Showdown: Brown, a Cuyahoga County councilwoman, is a center-left consensus-seeker who, as chairwoman of the Cuyahoga County Democratic Party, has developed strong mainstream party connections thanks to her close mentor relationship with Fudge. “I want to go to D.C. to be a partner to the Biden-Harris administration and help Speaker Nancy Pelosi pass an agenda that will help the people in this district,” Brown, 45, told Jewish Insider in a recent interview. Turner, on the other hand, is an outspoken progressive who served as a Cleveland City councilwoman and an Ohio state senator before raising her national profile as the president of Sen. Bernie Sanders’s (I-VT) political group, Our Revolution and a national co-chair of his 2020 presidential campaign. “I’ve been able to build a relationship with each one of the Squad members, some deeper than others,” Turner, 53, told JI this week. “We have an affinity for each other.”

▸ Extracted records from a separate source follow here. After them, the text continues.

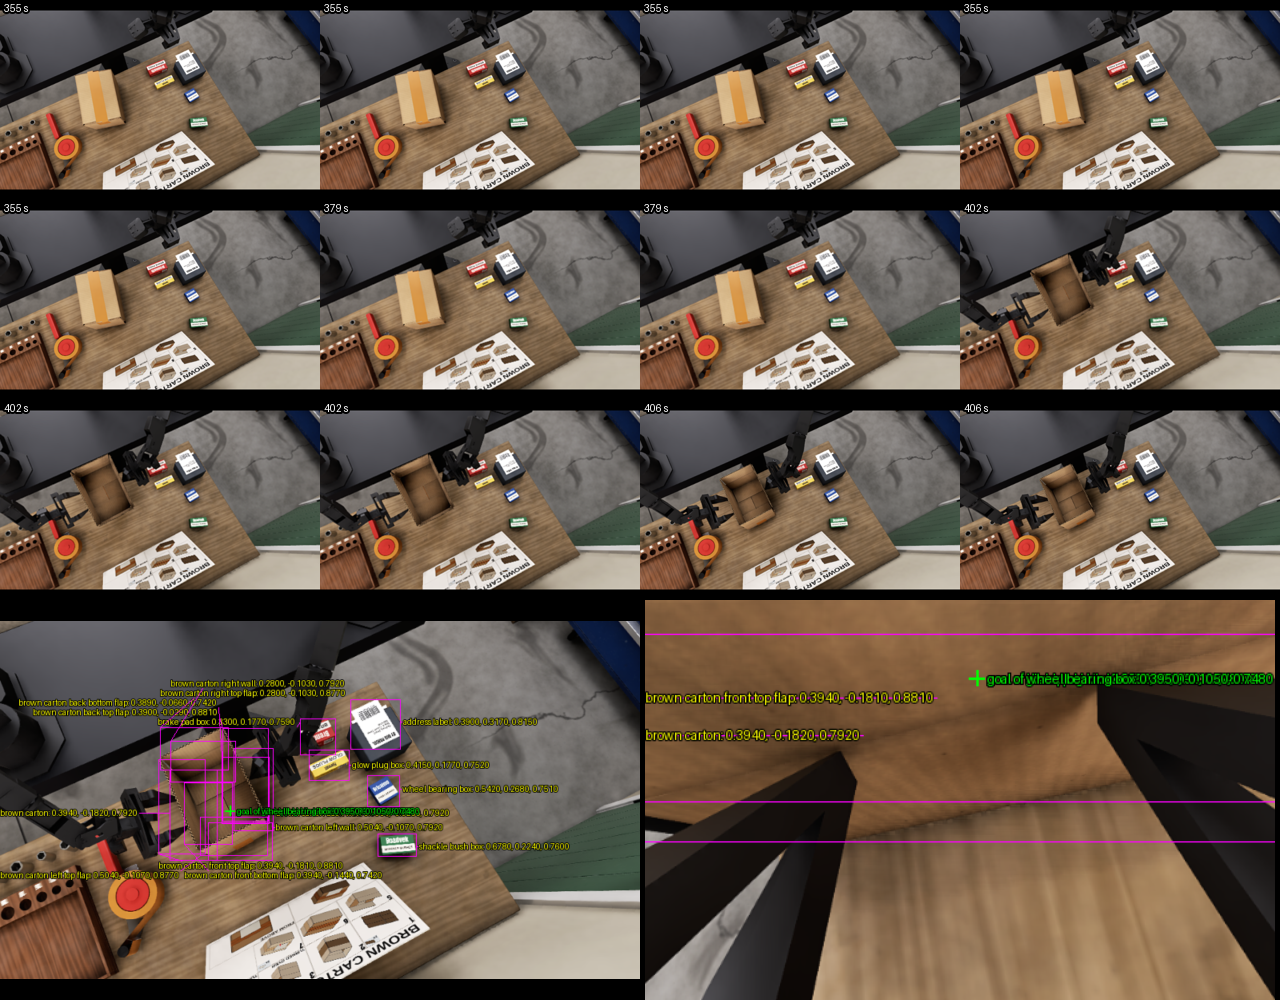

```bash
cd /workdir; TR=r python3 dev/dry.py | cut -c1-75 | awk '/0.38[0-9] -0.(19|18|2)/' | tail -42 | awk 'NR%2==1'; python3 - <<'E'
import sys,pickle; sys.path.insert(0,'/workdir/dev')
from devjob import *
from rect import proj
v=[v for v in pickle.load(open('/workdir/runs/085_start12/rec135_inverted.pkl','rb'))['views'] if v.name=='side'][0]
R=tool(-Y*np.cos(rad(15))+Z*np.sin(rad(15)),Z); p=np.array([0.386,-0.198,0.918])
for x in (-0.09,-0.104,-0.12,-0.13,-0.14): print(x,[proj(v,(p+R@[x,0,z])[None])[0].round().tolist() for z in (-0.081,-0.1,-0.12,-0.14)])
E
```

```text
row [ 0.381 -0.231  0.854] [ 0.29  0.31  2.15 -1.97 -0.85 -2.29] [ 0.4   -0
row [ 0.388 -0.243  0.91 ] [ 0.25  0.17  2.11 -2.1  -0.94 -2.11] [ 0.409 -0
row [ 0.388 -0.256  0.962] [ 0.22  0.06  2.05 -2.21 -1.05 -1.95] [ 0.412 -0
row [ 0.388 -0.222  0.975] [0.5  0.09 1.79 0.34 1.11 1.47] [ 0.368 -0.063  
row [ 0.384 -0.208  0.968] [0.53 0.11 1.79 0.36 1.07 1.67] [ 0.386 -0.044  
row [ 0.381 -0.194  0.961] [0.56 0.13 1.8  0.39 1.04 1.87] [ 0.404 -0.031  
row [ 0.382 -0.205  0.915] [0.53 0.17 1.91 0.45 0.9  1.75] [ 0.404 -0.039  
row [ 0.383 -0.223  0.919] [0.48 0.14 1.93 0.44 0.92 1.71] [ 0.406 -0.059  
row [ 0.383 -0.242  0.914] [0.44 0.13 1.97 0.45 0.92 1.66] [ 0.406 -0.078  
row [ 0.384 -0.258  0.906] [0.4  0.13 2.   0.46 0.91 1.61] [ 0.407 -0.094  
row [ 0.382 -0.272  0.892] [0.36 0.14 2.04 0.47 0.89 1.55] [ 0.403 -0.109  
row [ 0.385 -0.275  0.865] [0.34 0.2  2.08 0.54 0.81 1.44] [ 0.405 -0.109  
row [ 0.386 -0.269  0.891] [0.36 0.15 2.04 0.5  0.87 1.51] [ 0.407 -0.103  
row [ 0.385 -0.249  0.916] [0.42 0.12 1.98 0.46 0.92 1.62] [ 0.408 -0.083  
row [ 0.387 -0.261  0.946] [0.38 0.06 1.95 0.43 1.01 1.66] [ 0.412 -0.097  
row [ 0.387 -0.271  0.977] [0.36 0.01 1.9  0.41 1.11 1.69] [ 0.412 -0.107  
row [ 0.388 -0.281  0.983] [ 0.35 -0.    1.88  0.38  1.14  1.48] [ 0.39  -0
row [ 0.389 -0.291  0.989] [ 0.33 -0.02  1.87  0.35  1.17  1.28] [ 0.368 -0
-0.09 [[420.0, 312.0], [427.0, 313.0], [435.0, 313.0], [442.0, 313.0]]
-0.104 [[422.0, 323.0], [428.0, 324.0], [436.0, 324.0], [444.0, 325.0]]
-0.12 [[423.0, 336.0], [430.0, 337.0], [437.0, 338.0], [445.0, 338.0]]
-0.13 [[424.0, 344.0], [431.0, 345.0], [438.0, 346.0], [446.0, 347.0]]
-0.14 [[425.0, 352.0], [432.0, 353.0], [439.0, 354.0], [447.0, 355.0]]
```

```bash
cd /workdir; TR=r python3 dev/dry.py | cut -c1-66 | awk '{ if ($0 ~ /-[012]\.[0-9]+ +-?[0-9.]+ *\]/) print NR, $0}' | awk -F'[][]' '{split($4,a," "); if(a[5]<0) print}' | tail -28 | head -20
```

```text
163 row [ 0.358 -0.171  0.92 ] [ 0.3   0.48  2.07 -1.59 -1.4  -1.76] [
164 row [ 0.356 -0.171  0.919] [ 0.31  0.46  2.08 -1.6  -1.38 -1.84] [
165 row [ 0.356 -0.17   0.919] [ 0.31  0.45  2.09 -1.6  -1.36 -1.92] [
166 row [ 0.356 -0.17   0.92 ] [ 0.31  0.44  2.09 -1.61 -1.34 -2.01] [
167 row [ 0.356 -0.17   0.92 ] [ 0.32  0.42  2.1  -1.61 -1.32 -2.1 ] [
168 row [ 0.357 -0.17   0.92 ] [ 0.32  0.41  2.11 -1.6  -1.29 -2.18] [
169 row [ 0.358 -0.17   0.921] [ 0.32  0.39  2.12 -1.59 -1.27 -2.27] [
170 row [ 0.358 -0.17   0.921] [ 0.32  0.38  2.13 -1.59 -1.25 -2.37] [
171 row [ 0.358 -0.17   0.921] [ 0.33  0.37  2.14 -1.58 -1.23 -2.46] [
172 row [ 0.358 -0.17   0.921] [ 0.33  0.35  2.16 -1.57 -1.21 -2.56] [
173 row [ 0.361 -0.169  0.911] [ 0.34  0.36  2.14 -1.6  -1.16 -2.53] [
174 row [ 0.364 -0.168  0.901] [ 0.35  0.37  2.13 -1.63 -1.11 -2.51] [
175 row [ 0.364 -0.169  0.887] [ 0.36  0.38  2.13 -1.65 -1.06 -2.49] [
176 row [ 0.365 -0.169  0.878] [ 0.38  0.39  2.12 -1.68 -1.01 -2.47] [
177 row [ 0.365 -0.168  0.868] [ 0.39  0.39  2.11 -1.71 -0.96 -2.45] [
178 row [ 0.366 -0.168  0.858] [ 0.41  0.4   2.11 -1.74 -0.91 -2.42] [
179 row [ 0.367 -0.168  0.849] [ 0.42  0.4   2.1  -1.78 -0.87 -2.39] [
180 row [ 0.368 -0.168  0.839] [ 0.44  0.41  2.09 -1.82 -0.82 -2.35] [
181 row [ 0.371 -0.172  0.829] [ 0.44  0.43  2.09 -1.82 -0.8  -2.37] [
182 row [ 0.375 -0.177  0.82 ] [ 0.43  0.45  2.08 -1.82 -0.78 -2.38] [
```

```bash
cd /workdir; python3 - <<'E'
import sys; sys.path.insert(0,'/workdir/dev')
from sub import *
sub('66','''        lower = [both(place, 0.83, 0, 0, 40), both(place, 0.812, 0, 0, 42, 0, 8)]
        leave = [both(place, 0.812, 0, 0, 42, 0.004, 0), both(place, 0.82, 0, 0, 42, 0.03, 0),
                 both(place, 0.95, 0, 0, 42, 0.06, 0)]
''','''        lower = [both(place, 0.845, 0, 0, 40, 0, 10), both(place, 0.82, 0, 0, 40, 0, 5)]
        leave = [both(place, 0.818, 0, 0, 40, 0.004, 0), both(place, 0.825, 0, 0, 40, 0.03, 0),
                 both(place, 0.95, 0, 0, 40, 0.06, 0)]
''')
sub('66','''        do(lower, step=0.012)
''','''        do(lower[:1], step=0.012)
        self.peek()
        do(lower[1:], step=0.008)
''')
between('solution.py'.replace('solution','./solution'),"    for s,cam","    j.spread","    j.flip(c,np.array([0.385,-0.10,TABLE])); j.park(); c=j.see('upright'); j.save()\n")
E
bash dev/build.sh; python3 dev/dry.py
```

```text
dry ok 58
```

Backing Brown: As the race heats up, the Jewish community appears to be coalescing around Brown. Michael Siegal, a Cleveland resident and chairman of the Jewish Agency for Israel’s board of trustees, said he spoke with Brown personally before deciding to support her. “She wants to learn, she is inquisitive and she has a track record of being collaborative,” he told JI. “She is concerned about the issues of the Jewish community.” Pro-Israel America told JI that it is planning to back Brown. “We need leaders in Congress who value the U.S.-Israel relationship and will work to strengthen security, economic, scientific and cultural relationships between our two nations,” said Jeff Mendelsohn, Pro-Israel America’s executive director, “and that candidate in the 11th district race is Shontel Brown.”
Local issues: Turner emphasized to JI that she developed a “very strong relationship” with the Jewish community in her old senate district. “That will continue,” she said. Looking back on her time in the state legislature, Turner pointed to her support for allocating funds to religious schools. “All Jewish people are not wealthy,” she said, “and it was important that the state helped to fund some of that.” A.D. Motzen, who worked closely with Turner when he was Ohio regional director at Agudath Israel, recalled the former state senator being attentive to the Orthodox Jewish community’s needs, particularly around school choice. “This came from her belief in helping struggling families in her district to get the education they needed,” said Motzen, who is now Agudath Israel’s national director of state relations.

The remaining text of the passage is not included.